A volte i motivi che tengono unita una coppia sono i figli: si percepisce che le cose non vanno, che come partner si è lontani, non c’è dialogo, affetto, amore, ma il fatto di condividere la funzione genitoriale basta per tenere unite due persone, la responsabilità di avere una creatura insieme, che porta metà patrimonio genetico dell’uno e dell’altro, è sufficiente per far tollerare una vita di coppia infelice, come se il fatto di separarsi potrebbe portare così tanta sofferenza al figlio da far dimenticare le attuali mancanze della vita di coppia. Anzi, spesso di queste mancanze non ci si rende proprio conto, la coppia è talmente centrata sul figlio e concentrata sulla sua educazione e sui suoi bisogni da dimenticare che si sta male come coppia, che si è in crisi, che l’altra persona con cui ho fatto questo figlio mi è quasi estranea, lontana, se non addirittura non la sopporto più! Allora accade che quando i figli crescono o avviene qualche cambiamento del ciclo di vita, si aprano gli occhi e ci si accorga che la coppia in cui si sta fa star male, che non si prova più niente verso l’altra persona, che non si trova più nessun motivo che fa stare insieme nella coppia. A questo punto si cerca un aiuto, un’estrema ancora di salvezza per la coppia in crisi che talvolta serve solo per una buona separazione, non essendo possibile recuperare una vita di coppia positiva.

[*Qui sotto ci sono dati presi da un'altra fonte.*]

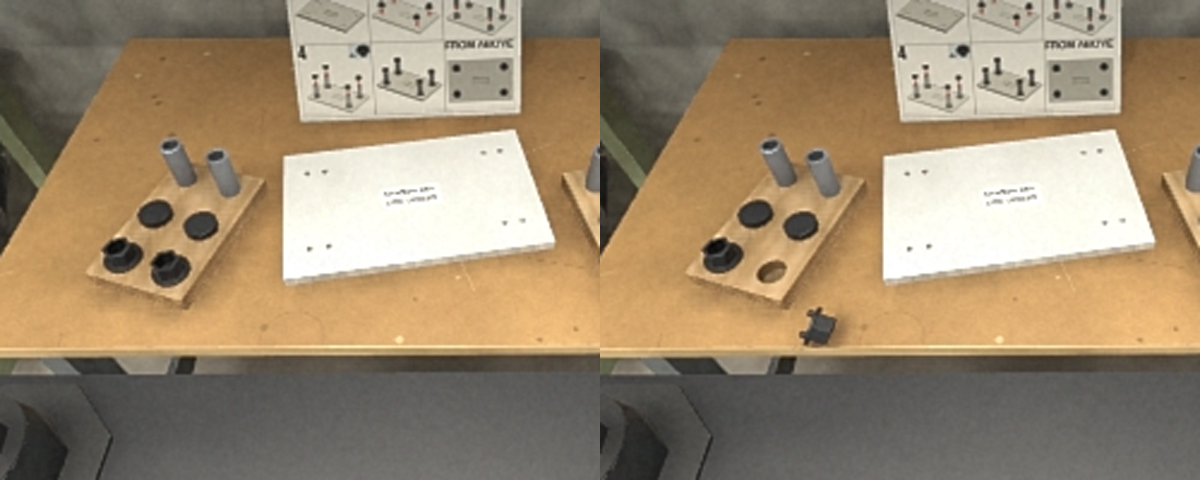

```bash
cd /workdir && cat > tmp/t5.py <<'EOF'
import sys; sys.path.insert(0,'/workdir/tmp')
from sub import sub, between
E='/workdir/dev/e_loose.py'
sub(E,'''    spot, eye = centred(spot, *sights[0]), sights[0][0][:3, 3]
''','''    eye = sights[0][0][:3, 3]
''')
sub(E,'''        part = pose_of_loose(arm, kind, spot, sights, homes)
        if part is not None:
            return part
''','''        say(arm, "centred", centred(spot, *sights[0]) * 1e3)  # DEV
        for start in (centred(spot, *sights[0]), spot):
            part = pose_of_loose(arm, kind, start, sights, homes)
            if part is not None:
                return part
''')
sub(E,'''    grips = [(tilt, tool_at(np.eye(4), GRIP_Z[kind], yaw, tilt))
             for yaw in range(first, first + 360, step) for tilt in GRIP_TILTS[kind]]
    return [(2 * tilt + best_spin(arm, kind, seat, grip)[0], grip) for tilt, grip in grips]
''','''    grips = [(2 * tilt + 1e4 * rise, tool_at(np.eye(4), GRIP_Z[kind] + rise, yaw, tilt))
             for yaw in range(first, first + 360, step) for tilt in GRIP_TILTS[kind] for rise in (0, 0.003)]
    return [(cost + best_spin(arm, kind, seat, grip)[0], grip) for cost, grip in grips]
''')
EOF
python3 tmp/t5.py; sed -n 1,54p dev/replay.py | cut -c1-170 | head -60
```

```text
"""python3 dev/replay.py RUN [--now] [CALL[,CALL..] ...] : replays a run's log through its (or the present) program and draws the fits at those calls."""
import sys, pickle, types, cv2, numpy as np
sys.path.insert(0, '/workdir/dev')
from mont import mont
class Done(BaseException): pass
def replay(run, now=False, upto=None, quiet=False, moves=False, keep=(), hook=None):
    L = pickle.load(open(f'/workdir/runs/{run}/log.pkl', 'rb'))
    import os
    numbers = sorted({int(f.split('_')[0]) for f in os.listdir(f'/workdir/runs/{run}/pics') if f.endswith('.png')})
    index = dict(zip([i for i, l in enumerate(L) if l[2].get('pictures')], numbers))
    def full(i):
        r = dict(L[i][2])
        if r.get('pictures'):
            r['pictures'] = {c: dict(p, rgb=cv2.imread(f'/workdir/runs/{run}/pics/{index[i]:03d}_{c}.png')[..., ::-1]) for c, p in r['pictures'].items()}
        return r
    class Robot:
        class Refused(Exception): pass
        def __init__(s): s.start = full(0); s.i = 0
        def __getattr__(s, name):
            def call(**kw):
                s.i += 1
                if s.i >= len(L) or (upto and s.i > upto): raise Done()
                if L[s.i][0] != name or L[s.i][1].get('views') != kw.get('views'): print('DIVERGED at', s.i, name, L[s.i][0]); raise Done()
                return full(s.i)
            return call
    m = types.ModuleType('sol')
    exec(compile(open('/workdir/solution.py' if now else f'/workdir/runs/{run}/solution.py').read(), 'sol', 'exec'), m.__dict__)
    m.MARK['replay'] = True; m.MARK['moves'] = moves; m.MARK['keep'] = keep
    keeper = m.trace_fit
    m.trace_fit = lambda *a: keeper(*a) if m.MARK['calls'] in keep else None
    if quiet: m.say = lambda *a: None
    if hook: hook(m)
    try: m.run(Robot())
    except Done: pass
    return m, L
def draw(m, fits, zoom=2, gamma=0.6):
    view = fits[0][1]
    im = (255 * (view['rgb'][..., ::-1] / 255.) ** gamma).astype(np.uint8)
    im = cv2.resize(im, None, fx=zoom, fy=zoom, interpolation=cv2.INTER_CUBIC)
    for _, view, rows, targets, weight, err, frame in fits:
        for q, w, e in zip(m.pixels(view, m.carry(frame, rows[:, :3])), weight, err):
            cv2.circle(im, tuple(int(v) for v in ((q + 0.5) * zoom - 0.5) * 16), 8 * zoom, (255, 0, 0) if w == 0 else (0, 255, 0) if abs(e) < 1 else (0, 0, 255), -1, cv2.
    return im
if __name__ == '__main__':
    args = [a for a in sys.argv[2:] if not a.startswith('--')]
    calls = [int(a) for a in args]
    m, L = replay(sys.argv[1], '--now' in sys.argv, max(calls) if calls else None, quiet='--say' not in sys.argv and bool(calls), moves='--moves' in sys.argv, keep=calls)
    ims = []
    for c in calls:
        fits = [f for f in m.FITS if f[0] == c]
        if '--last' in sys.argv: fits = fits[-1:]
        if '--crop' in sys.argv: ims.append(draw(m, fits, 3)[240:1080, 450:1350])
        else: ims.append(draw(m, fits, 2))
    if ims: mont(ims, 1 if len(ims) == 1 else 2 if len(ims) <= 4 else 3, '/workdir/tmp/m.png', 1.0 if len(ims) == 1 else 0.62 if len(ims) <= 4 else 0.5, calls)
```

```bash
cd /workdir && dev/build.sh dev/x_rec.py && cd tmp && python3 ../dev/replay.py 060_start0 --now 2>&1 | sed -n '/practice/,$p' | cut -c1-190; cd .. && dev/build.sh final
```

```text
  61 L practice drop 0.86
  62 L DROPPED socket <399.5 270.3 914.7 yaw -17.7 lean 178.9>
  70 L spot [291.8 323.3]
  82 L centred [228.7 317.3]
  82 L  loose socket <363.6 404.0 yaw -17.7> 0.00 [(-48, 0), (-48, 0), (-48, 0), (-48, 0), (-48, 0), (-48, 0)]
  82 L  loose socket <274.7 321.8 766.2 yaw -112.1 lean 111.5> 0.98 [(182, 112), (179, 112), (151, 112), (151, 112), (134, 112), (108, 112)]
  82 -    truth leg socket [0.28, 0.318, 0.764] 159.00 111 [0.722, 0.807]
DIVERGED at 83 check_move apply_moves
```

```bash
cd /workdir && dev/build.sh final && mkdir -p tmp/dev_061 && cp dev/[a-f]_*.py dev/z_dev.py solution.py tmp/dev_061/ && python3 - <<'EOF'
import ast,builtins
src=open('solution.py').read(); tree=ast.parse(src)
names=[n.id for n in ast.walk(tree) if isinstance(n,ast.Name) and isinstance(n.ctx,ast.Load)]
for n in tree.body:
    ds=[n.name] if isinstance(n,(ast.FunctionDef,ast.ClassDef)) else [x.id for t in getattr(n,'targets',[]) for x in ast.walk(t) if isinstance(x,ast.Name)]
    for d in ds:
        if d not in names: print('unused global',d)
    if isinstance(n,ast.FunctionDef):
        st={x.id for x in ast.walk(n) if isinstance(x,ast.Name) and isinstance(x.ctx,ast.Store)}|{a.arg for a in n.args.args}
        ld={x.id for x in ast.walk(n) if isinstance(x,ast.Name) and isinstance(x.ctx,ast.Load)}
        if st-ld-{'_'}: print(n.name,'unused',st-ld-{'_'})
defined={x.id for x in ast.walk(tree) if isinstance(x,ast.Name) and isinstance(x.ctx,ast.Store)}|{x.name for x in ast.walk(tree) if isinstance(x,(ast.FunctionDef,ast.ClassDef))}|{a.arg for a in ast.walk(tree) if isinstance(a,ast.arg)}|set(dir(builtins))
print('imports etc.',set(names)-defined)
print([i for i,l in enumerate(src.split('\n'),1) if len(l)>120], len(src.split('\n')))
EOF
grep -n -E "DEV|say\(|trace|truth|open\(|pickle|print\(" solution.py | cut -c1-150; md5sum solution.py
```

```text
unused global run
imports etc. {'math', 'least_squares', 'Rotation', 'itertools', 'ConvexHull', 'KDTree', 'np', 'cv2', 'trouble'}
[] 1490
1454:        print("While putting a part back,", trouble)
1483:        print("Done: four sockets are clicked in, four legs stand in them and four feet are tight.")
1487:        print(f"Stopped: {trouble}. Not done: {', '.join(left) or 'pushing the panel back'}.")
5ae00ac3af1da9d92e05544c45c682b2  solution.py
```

Oppure un altro motivo che tiene unita una coppia è l’attaccamento ad un ideale: come se in realtà una persona non avesse sposato quel concreto partner, ma solo l’immagine che di lui si era costruita, un ideale romantico a cui si è attaccata con tutto il cuore e soprattutto con tutta la mente, un quadretto tanto bello che rende ciechi a qualsiasi problema emerga all’interno della coppia, miopi a qualsiasi crisi, perché il quadretto è così bello che non deve essere messo in discussione. E allora soltanto dopo anni ed anni di malessere, incomprensioni e disagio si ha il coraggio di guardare in faccia alla realtà e vedere che la propria immagine costruita della vita di coppia non può reggere, che non rende felici e che bisogna far qualcosa per star meglio: ma il più delle volte è oramai troppo tardi. Si è accumulata troppa rabbia, troppa delusione, troppo dolore che non si è voluto sentire, che rendono il processo di salvataggio della coppia un’impresa impossibile. Allora meglio distruggere la propria idea, il proprio ideale e cercare modi più sani di essere felici.

Se come coppia vi accorgete di avere qualche difficoltà, qualche “sassolino nella scarpa” che a volte percepite, qualche angolo da smussare o qualche sottile area di scontro (un grande classico sono le famiglie di origine), è meglio che vi facciate aiutare da subito, prima che sia troppo tardi!